Enter NBA Street V3, the epitome of true Streetball. High praise, which the game definitely deserves. Its arcadey-style gameplay, combined with its emphasis on just plain looking good is what has set the series apart from all imitators from the beginning. V3 continues the tradition of being on top by substantially improving the game's overall presentation, in addition to revamping the gameplay. What results is a game that will consistently suck you in and keep you playing for a long time to come.
For those not familiar with the Street franchise, NBA Street V3 consists of 3-on-3, over-the-top, no-holds-barred basketball, played on a great variety of real-world street courts. From Mosswood to Rucker, you'll be ballin' to your heart's content, pulling off asphalt-pounding, head-spinning tricks, throwing down rim-bending, backboard-shaking, show-stopping dunks, all while amassing absurd amounts of Trick Points. Once enough trick points have been gained, you will get the opportunity to pull off a new "Interactive Gamebraker," which I will get into later.
The visuals have received a nice overhaul, one that makes the game have an overall realistic feel. The players themselves look amazing; as do the courts, and such details as leaves or plastic bags blowing across the court only serve to improve the realism. Especially impressive are the lighting effects. Some of the courts in the game take advantage of some pretty advanced lighting, which can affect the atmosphere of the game in drastically different ways.
Equally impressive to the visuals is the sound. The sound effects themselves are excellent. You will really get a sense of just how powerful your last dunk was when you hear the rim, backboard, and stanchion of the basket creak and rattle under your vicious onslaught. The music is a matter of taste. If you like the kind of music associated with Streetball, you will undoubtedly be satisfied. The same goes for the commentary. Fast-talking Bobbito Garcia, AKA D.J. Cucumber Slice returns for another game, returning with the exact same style of commentary, so if you loved him or hated him in Volume 2, you'll feel the same in V3. The commentary itself is almost never late to describe game events, something that plagues the commentary in other games. At some times, Bobbito even borders on hilarious.
While NBA Street 2 more than doubled the amount of tricks available compared to NBA Street, V3 increases the amount of tricks exponentially. This is due largely in part to the "trick stick," V3's new method of pulling off tricks. Tricks are no longer pulled off by pressing the shoulder buttons and square, but by pressing the shoulder buttons and pulling the right analog stick in any direction. Now, for every combination of shoulder buttons that would give you a single trick in V2, you have a choice of eight completely different tricks in V3. Not to mention that there are multiple sets of tricks, all entirely different from the default set.

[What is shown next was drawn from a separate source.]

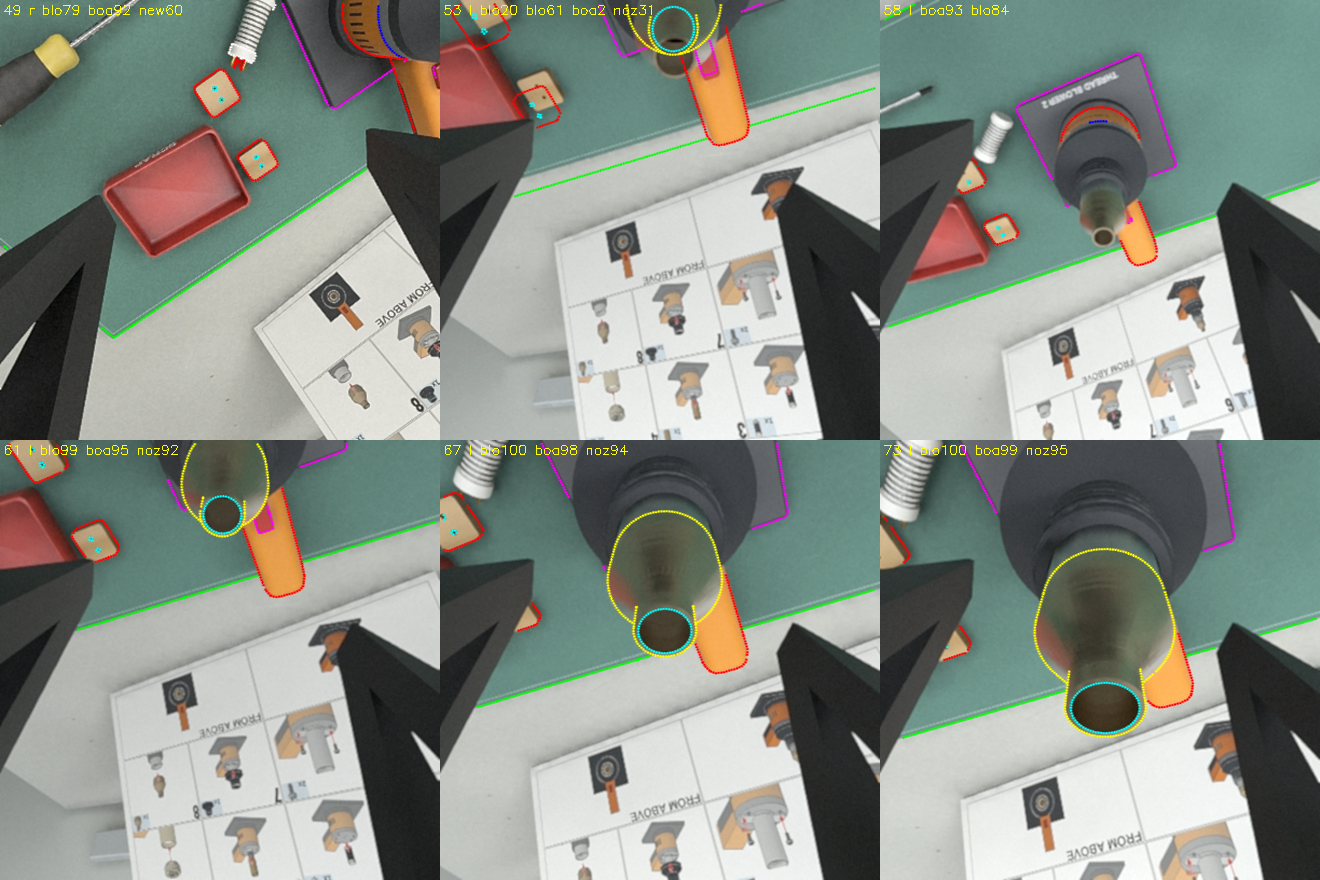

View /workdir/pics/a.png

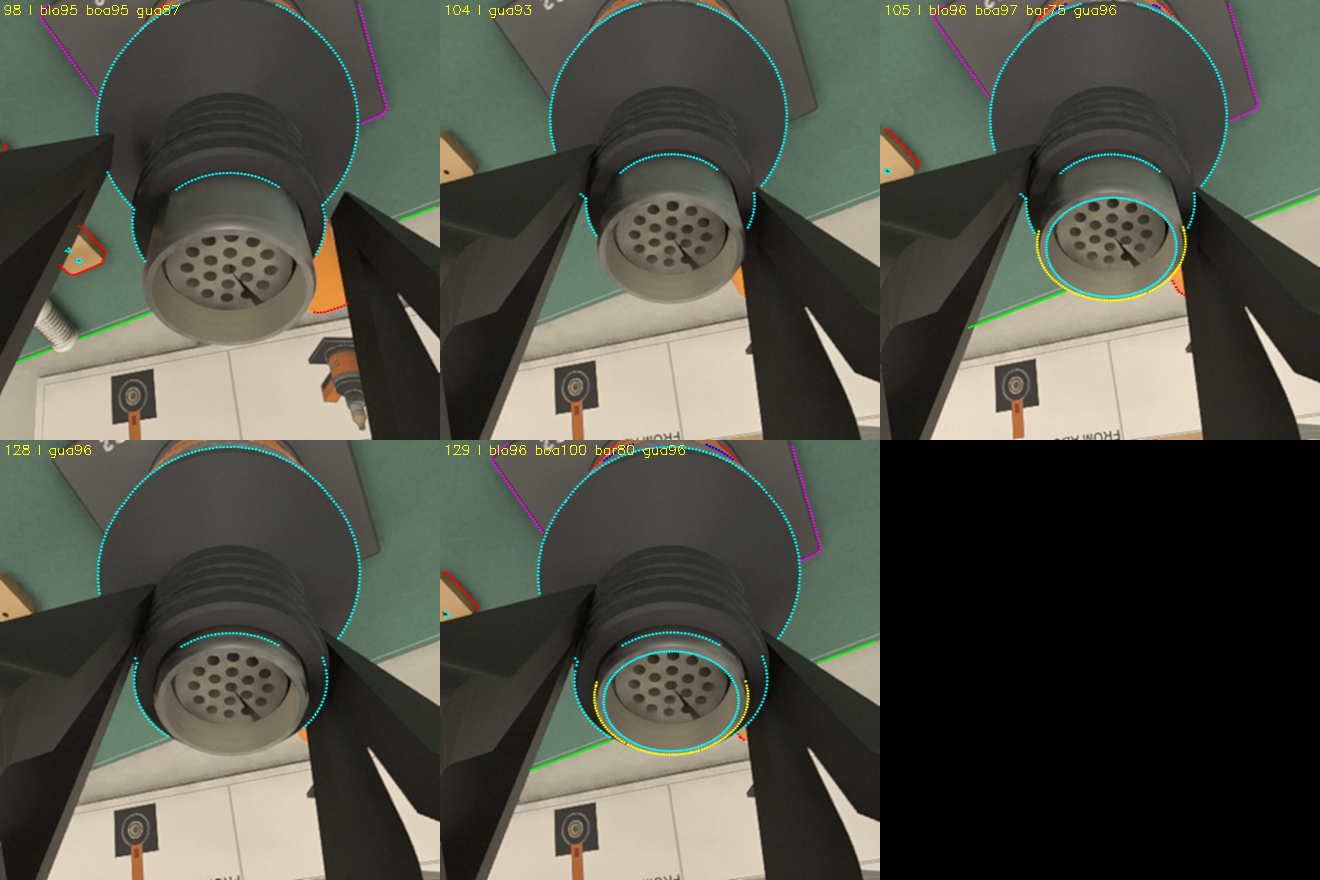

Pulling off the tricks with the trick stick feels completely natural, and much less mechanized than the turbo + square method. The diagonal direction tricks can be a tad bit hard to do, but it's not a real problem. The tricks themselves, as always, are over-the-top, creative, and just plain sick. From wrapping the ball around your opponent's head to kicking the ball off of the backboard into an alley-oop for a teammate, it's not unheard of to simply sit in awe after a particularly nasty play and think, did I just do that? Best of all, they are very fluidly animated, and the defender's "faked out" animation always looks natural, no matter what the trick.
One thing veterans to the series will find disappointing, however, is the inability to control your dunks. Each time you go up for a throw-down, your baller will perform a random dunk based on their position to the basket and how many turbos you press. Since the other games of the series have enabled you to fully control what dunk you perform, the reason as to why you can't do so in V3 remains a mystery.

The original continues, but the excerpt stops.